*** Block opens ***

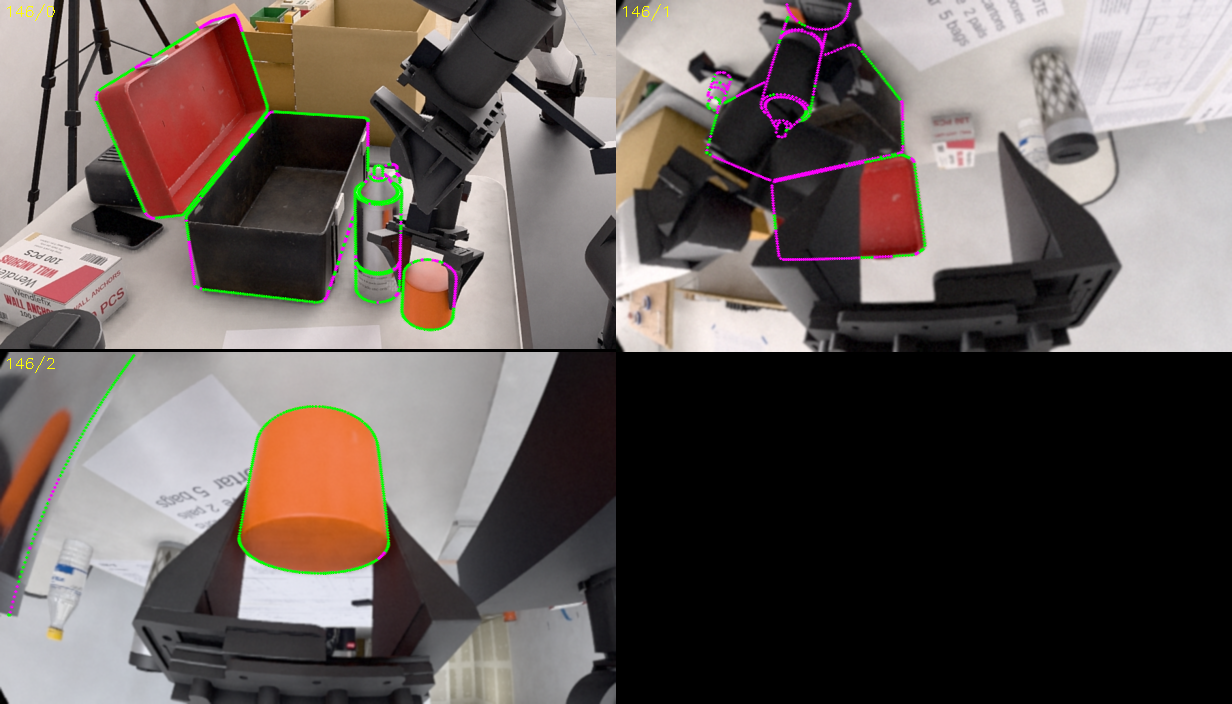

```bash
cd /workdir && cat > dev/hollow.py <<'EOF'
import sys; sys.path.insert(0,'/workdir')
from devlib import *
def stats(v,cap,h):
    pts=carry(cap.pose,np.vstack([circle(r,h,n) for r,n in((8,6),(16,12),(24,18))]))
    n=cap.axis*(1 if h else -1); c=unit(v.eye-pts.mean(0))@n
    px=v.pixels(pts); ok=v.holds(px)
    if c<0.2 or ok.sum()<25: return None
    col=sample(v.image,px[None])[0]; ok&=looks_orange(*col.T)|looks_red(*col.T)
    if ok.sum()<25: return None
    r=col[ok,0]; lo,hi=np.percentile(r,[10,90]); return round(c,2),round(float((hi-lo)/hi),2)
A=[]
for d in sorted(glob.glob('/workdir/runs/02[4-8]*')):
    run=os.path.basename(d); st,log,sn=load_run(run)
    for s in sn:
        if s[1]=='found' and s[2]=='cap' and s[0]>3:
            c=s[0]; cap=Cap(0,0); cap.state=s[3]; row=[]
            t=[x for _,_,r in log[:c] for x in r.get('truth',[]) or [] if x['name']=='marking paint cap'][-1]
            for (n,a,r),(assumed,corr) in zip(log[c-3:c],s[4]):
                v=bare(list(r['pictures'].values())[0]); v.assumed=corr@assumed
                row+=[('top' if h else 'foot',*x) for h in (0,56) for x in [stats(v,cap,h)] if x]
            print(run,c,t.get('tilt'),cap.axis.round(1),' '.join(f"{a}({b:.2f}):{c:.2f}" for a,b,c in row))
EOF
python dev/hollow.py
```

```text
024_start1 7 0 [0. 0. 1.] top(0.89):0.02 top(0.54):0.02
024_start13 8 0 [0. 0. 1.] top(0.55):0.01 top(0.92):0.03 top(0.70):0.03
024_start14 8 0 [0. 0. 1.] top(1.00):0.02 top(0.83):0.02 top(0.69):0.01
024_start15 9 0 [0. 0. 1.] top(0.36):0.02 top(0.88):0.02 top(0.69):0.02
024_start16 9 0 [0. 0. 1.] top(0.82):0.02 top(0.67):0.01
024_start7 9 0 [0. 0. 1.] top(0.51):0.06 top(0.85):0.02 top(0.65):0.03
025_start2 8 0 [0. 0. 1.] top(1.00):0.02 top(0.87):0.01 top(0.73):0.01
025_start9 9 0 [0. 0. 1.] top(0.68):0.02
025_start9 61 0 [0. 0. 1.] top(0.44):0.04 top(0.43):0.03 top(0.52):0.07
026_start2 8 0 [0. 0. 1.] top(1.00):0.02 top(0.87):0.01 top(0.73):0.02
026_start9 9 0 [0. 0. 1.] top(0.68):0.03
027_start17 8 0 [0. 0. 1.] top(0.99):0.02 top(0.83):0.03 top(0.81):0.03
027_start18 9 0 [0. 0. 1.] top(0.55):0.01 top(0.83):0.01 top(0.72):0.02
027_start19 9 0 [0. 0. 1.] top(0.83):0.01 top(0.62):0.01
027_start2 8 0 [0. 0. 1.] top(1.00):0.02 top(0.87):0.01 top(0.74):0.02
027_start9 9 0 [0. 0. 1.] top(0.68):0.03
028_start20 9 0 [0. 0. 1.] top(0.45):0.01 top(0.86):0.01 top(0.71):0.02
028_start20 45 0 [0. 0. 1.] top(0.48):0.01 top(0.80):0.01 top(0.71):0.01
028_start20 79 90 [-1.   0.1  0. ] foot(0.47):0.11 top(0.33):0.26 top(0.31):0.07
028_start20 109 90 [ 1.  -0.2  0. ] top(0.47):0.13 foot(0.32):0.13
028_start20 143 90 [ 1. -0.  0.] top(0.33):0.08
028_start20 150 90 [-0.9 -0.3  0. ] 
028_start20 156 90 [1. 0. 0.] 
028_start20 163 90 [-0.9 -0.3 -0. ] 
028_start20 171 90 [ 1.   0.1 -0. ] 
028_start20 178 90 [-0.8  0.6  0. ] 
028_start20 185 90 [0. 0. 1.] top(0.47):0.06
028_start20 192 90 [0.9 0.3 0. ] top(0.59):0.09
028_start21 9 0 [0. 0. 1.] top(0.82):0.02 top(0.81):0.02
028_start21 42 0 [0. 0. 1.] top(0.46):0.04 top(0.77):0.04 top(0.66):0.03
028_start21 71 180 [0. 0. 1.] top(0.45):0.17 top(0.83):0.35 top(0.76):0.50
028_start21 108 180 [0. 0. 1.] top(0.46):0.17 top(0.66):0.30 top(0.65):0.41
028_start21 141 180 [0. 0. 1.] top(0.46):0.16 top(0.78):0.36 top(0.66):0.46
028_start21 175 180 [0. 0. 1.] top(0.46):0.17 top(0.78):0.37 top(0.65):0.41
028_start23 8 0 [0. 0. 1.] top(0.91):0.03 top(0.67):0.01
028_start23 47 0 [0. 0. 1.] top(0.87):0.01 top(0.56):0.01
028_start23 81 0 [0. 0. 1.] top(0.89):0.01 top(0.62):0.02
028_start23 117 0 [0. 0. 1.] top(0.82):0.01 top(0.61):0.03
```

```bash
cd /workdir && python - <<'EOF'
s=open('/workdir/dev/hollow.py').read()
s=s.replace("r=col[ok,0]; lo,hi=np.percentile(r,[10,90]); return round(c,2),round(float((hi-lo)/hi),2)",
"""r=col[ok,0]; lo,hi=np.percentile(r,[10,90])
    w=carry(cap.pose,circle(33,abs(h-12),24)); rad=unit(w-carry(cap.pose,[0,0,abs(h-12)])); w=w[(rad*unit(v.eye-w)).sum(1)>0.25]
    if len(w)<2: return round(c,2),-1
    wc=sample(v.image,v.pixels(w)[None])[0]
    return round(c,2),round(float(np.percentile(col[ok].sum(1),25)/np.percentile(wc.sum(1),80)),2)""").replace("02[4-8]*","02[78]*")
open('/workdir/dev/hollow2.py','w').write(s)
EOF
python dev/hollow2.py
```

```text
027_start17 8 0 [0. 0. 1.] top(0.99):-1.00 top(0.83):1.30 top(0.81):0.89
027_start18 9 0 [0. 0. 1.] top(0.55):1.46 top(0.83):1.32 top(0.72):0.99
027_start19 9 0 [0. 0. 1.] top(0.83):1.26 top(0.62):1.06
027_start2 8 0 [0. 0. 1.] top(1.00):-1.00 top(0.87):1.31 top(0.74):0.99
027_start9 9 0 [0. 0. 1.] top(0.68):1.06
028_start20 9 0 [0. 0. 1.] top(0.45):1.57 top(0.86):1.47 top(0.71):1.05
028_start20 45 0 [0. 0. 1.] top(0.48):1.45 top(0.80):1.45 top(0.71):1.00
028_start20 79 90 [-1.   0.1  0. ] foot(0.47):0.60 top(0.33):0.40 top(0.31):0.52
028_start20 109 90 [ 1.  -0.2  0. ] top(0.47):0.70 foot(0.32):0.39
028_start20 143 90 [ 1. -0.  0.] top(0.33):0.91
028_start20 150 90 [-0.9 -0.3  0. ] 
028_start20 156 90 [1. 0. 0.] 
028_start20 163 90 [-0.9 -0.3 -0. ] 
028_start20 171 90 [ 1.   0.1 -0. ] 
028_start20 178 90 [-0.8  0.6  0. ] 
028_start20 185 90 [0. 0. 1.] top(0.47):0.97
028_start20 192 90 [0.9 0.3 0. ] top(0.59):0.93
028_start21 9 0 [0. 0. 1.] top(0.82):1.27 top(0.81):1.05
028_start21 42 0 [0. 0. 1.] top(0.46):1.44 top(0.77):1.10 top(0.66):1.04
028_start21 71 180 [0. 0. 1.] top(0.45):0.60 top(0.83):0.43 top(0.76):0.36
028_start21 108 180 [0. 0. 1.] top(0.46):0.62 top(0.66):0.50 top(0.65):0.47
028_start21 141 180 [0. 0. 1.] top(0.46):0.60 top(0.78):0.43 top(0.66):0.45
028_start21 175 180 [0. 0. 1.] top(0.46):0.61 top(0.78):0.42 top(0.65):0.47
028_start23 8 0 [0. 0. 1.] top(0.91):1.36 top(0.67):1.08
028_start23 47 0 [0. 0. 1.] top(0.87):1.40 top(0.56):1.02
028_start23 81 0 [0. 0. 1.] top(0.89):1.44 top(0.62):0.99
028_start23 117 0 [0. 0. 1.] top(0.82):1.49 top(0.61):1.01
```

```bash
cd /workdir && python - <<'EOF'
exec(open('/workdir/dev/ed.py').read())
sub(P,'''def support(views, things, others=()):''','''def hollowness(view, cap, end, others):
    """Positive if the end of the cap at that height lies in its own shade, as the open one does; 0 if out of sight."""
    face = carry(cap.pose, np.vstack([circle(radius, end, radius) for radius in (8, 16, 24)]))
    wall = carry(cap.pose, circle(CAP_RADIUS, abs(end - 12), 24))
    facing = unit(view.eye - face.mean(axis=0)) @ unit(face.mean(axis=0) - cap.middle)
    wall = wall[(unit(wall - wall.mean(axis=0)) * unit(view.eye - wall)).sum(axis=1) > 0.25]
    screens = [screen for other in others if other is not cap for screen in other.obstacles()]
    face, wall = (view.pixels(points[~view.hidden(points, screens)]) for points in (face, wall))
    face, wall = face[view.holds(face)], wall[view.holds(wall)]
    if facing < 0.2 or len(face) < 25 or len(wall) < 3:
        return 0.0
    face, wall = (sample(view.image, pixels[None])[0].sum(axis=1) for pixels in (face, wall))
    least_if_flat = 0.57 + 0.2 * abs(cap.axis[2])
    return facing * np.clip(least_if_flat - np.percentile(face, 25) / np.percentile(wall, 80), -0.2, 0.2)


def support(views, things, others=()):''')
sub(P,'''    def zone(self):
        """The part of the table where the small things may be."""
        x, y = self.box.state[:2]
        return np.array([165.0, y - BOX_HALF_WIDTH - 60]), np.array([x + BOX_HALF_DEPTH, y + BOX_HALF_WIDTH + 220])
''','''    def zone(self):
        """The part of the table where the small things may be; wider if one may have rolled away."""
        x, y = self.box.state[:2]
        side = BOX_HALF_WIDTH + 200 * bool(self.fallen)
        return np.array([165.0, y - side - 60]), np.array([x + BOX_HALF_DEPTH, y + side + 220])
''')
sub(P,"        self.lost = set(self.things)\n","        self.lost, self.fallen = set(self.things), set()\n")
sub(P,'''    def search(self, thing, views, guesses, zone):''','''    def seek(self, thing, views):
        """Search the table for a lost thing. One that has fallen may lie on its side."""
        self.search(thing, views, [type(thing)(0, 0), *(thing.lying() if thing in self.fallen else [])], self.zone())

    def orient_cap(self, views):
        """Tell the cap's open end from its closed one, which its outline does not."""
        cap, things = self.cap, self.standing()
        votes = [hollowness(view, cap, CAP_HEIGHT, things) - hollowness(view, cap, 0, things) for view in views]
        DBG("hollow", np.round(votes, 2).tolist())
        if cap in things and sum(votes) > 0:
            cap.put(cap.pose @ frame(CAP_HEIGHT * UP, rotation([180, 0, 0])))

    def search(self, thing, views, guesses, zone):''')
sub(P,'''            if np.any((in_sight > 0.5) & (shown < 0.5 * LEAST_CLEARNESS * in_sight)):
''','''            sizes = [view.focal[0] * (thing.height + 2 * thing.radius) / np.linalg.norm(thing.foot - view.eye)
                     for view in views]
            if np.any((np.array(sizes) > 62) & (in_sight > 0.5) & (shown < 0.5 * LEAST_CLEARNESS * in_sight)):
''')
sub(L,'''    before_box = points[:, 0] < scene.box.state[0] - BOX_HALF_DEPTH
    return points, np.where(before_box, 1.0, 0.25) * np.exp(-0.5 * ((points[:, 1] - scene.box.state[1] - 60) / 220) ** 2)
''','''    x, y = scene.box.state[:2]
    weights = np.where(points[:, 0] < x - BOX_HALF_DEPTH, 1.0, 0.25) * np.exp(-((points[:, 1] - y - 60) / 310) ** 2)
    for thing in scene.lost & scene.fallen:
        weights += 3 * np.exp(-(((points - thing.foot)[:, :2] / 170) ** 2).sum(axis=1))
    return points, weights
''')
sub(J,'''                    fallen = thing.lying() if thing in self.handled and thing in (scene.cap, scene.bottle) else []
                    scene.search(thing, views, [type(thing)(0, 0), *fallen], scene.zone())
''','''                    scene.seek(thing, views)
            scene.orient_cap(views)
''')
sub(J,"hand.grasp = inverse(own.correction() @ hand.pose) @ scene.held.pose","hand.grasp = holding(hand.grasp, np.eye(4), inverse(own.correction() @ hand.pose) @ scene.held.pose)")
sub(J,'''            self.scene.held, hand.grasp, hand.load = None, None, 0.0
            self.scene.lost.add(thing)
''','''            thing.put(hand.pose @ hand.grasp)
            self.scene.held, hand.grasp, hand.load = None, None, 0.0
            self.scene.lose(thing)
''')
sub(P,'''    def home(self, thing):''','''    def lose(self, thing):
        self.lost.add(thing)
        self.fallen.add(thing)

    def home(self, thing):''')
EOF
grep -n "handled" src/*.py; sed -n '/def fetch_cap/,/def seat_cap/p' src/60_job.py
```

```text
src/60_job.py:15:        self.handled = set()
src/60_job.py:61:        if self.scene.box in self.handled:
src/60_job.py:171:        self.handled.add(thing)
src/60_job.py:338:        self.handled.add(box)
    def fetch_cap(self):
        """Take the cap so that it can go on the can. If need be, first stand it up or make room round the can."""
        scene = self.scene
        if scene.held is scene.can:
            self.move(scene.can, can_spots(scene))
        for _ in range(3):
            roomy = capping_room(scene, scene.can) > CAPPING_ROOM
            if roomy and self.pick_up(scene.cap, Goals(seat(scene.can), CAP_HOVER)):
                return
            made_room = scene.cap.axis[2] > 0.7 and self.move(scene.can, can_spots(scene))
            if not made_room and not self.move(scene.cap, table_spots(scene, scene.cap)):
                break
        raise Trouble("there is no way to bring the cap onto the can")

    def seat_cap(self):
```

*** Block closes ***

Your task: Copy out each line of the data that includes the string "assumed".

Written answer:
            for (n,a,r),(assumed,corr) in zip(log[c-3:c],s[4]):
                v=bare(list(r['pictures'].values())[0]); v.assumed=corr@assumed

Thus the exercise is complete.